Pour le bien de l'humanité

Chapitre 21 : Survivant

2458 mots, Catégorie: M

Dernière mise à jour 13/11/2020 10:48

Couché sur le dos dans la boue, Sans peinait à reprendre ses esprits. La chute avait été douloureuse et violente. S'il avait su maîtriser à grand peine les dégâts sur son unique point de vie, il n'était plus certain d'avoir encore assez de forces pour se redresser. Il avait mal à sa colonne vertébrale et à son crâne, comme si on tapait avec un marteau à l'intérieur. Il prit un appui sur ses coudes et s'appuya contre un rocher pour se mettre en position assise. Plusieurs de ses os étaient striés de fissures inquiétantes qu'il préféra ignorer pour l'instant. Il passa une main derrière sa tête et la retira presque immédiatement lorsque son crâne produisit un craquement sinistre. Ce n'était forcément pas bon signe.

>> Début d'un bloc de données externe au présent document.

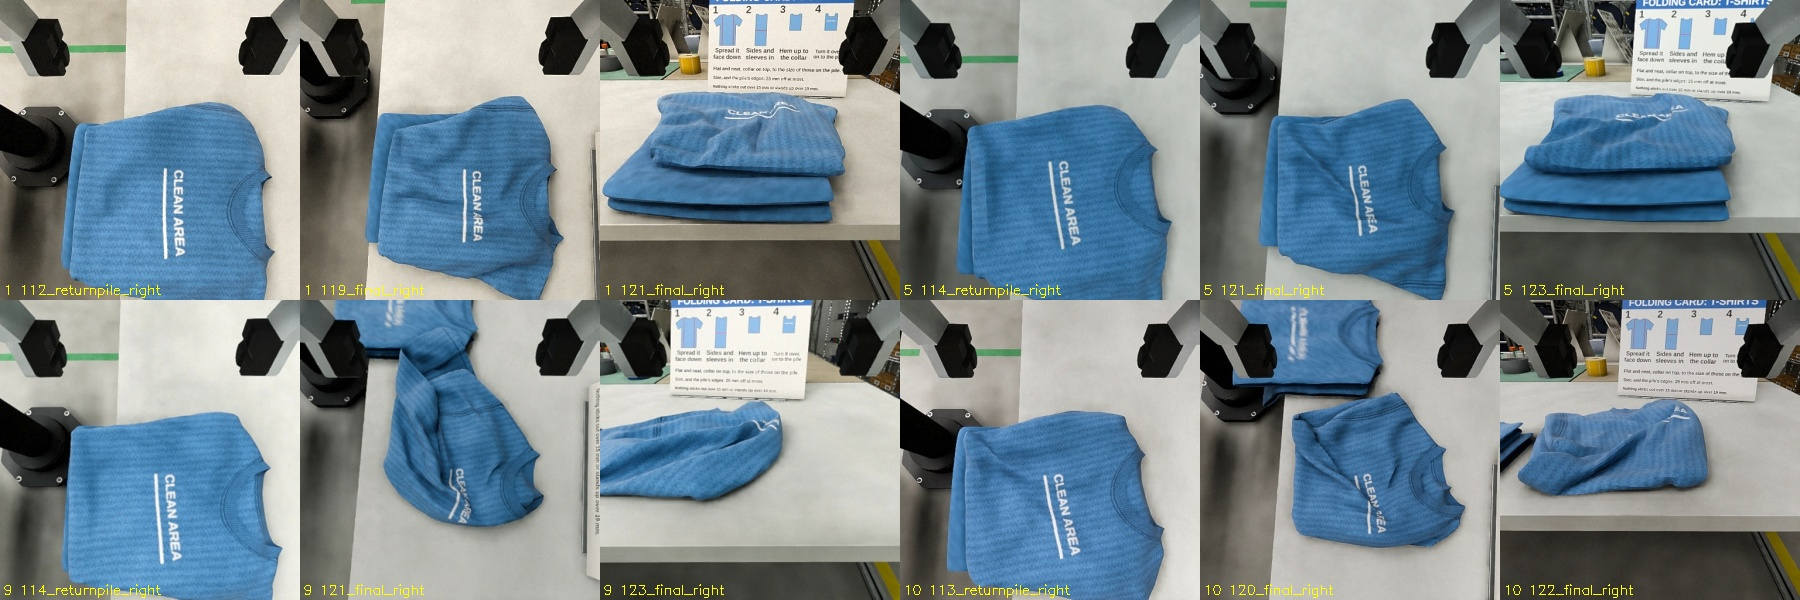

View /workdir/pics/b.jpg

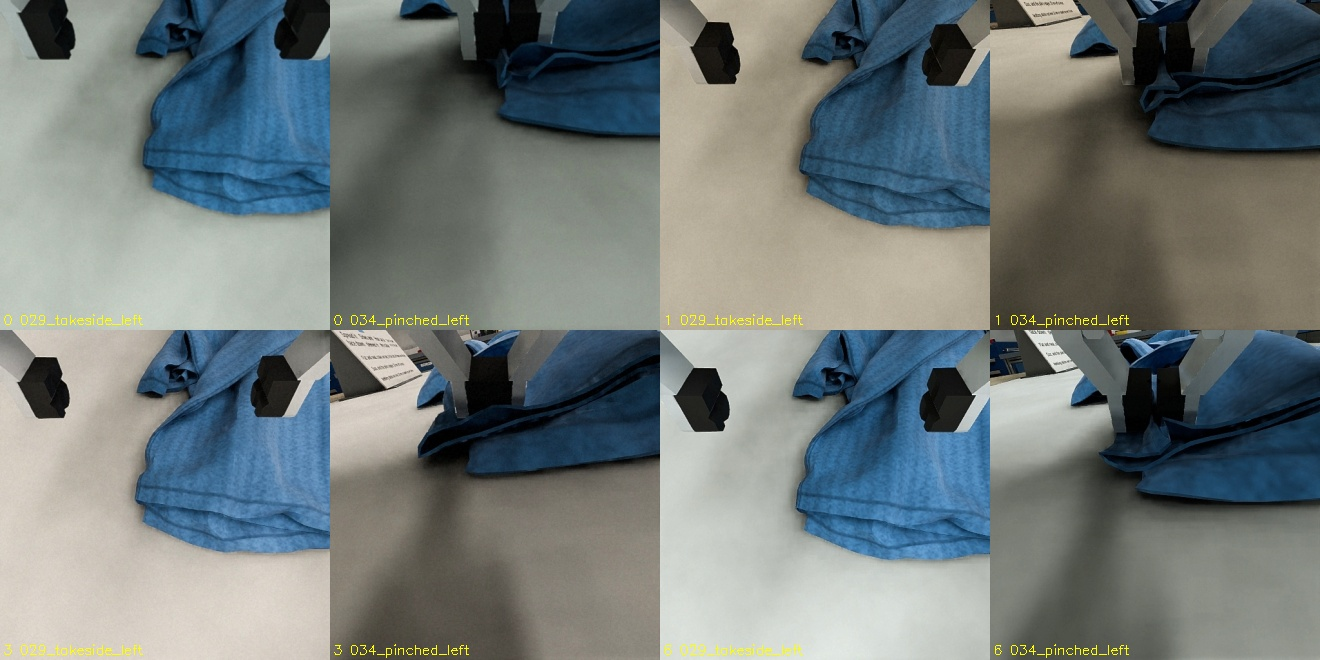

Il l'avait échappé belle. Cette malheureuse rencontre avait au moins eu le mérite de lui servir de leçon. Il ne savait pas encore comment il allait pouvoir regagner le chalet, mais il espérait que ce soit avant que son père ne déduise d'où il venait. Sa bêtise risquait de compromettre Papyrus. S'il tombait entre les mains de Gaster, il ne pourrait plus rien faire, si ce n'était se rendre par dépit.


Un bruit au-dessus de lui l'alerta. Une armure noire passa au-dessus de la faille, museau à terre. Un garde royal. Il avait été suivi. Effrayé, il rampa vers un coin plus profond de la grotte pour avoir une meilleure couverture.


"Je sais que tu es là, petit squelette, dit une voix masculine au-dessus de lui. Sans, c'est ça ? Rends-toi, tu n'as plus nulle part où aller."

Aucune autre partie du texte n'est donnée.